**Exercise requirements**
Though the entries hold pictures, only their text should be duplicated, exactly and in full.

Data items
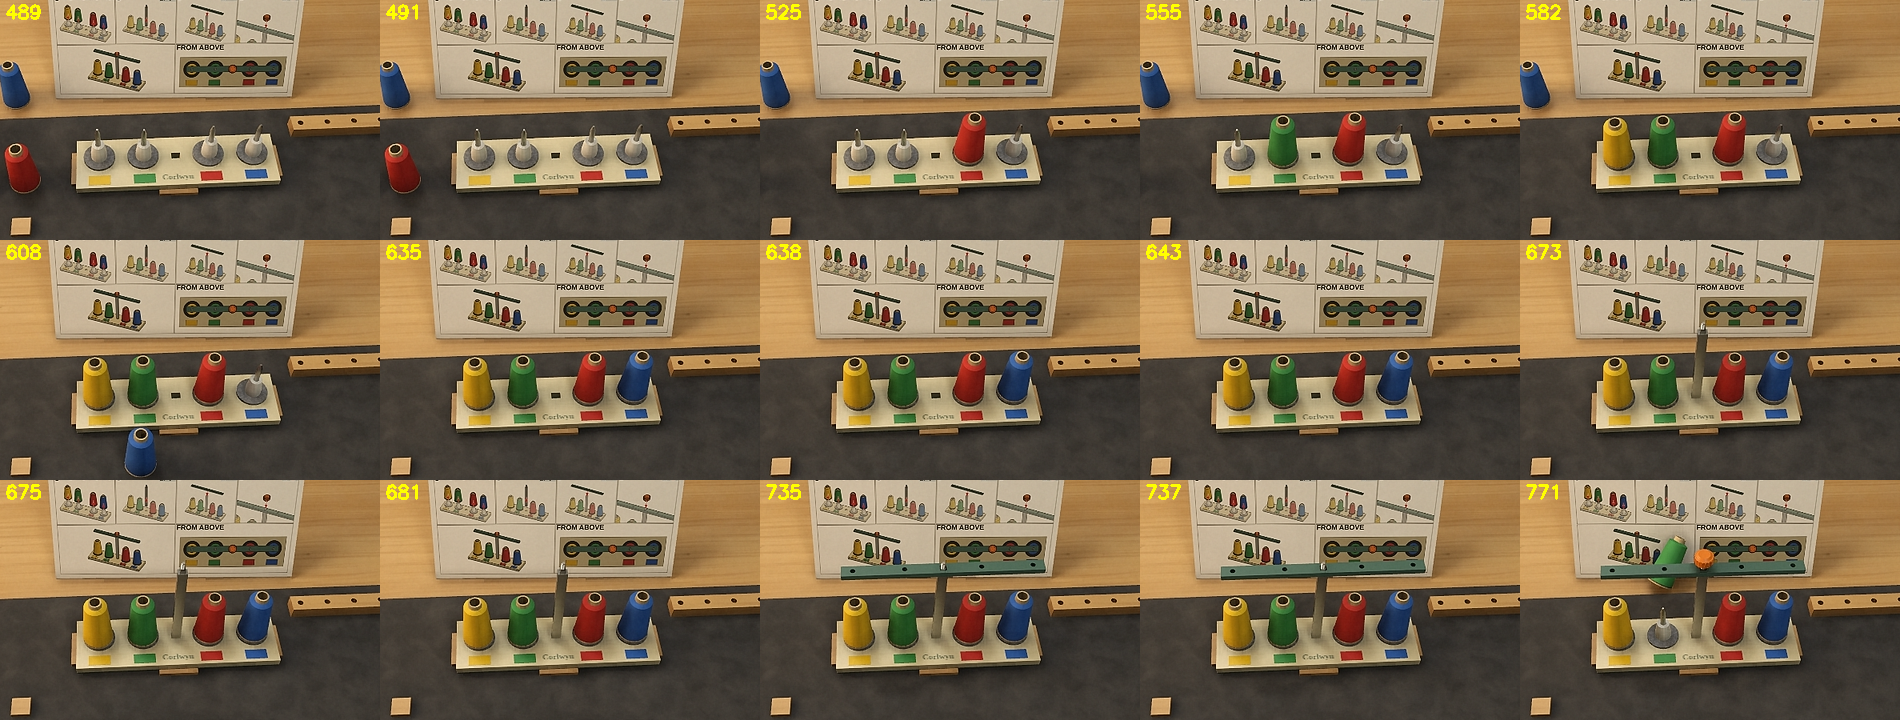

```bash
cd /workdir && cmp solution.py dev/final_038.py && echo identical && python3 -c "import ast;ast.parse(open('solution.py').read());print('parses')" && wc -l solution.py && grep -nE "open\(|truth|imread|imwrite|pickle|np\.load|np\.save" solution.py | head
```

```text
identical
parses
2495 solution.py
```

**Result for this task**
```bash
cd /workdir && cmp solution.py dev/final_038.py && echo identical && python3 -c "import ast;ast.parse(open('solution.py').read());print('parses')" && wc -l solution.py && grep -nE "open\(|truth|imread|imwrite|pickle|np\.load|np\.save" solution.py | head
```

```text
identical
parses
2495 solution.py
```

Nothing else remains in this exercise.